Throughout the voyage, there were terrible storms, and in midocean an especially large wave exploded against the old ship's side, cracking a large wooden beam like a chicken bone. Master Jones considered turning back to England. But Jones had to give his passengers credit. Despite all they had so far suffered—agonizing delays, seasickness, cold, and the scorn and ridicule of the sailors—they did everything in their power to help the carpenter repair the fractured beam. They had brought along a screw jack—a mechanical device used to lift heavy objects—to assist them in constructing houses in the New World. With the help of the screw jack, they lifted the beam into place, and once the carpenter had hammered in a post for support, the
Mayflower
was able to continue on.
several times during the passage, the conditions grew so bad that even though it meant he would lose many hard-won miles, Jones was forced to “lie ahull”—to roll up the sails, and let the waves take his 180-ton ship. At one point, as the
Mayflower
lay ahull, a young servant named John Howland grew restless down below. He saw no reason why he could not venture out of the 'tween decks for just a moment. After more than a month as a passenger ship, the
Mayflower
was no longer a “sweet ship,” and Howland wanted some air. so he climbed a ladder to one of the hatches and stepped onto the deck.
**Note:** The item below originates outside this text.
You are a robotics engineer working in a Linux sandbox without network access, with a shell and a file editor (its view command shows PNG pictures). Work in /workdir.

Howland quickly discovered that the deck of a storm-tossed ship was no place for a landsman. Even if the ship rode the waves with ease, the gale continued to rage with astonishing violence around her. The shriek of the wind through the rope rigging was terrifying, as was the sight of all those towering waves. The
Mayflower
lurched suddenly, Howland staggered to the ship's rail and tumbled into the sea.